Comme chacun sait, le dessin d'un navire, surtout en jauge, est une affaire de compromis. Un voilier rapide, en termes de puissance vélique, est un bateau léger, toilé, à fort moment de redressement. Sans jauge, ces impératifs sont déjà contradictoires : par exemple, un bateau toilé induit du poids dans les hauts, incompatible avec la légèreté et le moment de redressement important. Avec une jauge où entre en compte la stabilité initiale, le compromis devient encore plus dur à trouver : on veut un navire à stabilité initiale donnée, mais avec un couple de redressement si possible grand en gîte pour exploiter la puissance des voiles.

Pour diminuer la stabilité initiale, il faut soit diminuer la distance du centre de gravité au métacentre initial (centre de rotation instantané du centre de carène à gîte nulle), qui est le fameux raumoinzat (r-a) bien connu de tous les marins, soit diminuer le déplacement du navire. Le déplacement ayant été choisi, la stabilité initiale se règle en déplaçant verticalement le centre de gravité, soit modifiant la largeur à la flottaison (plus précisément l'inertie de la surface de flottaison). Ceci a été fait sur Lion en plaçant une partie du lest, non en bout de quille comme on le voit sur les carènes actuelles moins contraintes par la jauge, mais dans le fond de la coque, ce avec une largeur à la flottaison faible. Ainsi, en rehaussant le centre de gravité, ceci diminue le (r-a) et permet d'obtenir la stabilité initiale désirée.

Cependant, ce poids n'est pas totalement inutile car, une fois que le bateau gîte, le centre de carène se déplaçant sous le vent, un moment de redressement est créé par cette masse dans les fonds, d'autant que le LION étant large au-dessus de la flottaison, le centre de carène s'écarte d'autant de la masse. Le poids ajouté dans les fonds du bateau permet donc en partie au LION de supporter sa toile. Il n'en reste pas moins que cette contrainte de jauge fait du LION un bateau moins raide à la toile que les voiliers plus récents, cependant qu'elle lui confère un comportement à la barre beaucoup plus proche du dériveur que du quillard et une extrême sensibilité aux déplacements de poids.

LION est finalement un navire léger, toilé, pourvu d'un assez bon moment de redressement. Ceci en fait un bateau rapide très sensible à la gîte par petit temps, redoutable et redouté dans les petits airs par de nombreux bateaux plus grands.

Puisqu'on est lancé

Tant que nous y sommes, il serait dommage, à ce point d'avancement, de ne pas tordre le cou à une idée reçue.

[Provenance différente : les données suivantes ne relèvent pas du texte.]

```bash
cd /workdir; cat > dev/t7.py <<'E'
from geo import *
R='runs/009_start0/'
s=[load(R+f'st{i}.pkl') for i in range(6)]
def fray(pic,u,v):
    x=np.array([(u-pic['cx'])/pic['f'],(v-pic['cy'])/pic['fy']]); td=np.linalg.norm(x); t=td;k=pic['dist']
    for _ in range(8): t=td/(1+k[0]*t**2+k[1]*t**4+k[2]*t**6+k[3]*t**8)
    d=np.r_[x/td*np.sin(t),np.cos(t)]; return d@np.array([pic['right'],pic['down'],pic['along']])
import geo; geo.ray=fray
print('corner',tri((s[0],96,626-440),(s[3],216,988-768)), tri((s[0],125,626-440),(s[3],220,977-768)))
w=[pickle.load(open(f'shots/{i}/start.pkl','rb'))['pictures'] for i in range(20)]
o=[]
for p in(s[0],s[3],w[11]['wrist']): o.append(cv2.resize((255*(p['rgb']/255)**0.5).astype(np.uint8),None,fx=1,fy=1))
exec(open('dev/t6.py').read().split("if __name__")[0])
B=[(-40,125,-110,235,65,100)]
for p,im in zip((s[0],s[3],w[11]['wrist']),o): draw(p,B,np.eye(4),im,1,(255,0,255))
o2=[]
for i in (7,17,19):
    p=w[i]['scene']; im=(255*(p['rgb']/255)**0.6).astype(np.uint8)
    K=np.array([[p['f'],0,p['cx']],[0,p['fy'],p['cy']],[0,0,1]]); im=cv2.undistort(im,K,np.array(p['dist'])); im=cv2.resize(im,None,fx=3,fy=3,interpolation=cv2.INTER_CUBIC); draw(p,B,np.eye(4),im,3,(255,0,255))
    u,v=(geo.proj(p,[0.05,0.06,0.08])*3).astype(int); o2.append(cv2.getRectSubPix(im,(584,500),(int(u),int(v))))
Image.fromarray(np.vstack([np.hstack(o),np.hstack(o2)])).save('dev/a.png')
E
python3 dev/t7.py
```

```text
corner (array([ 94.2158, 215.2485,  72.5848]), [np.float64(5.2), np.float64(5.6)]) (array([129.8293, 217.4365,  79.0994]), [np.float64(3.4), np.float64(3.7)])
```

Contrairement au pendule simple, il n'est pas nécessaire, pour qu'un bateau soit stable, d'avoir son centre de gravité (point où s'applique le poids) en dessous du centre de carène (barycentre de la partie immergée de la carène, point où s'applique la force de poussée hydrostatique) !!! En effet, il faut seulement que le métacentre instantané soit au-dessus du centre de gravité. Plus simplement, il suffit que le centre de carène, avec la gîte, s'écarte plus de l'axe du bateau que le centre de gravité.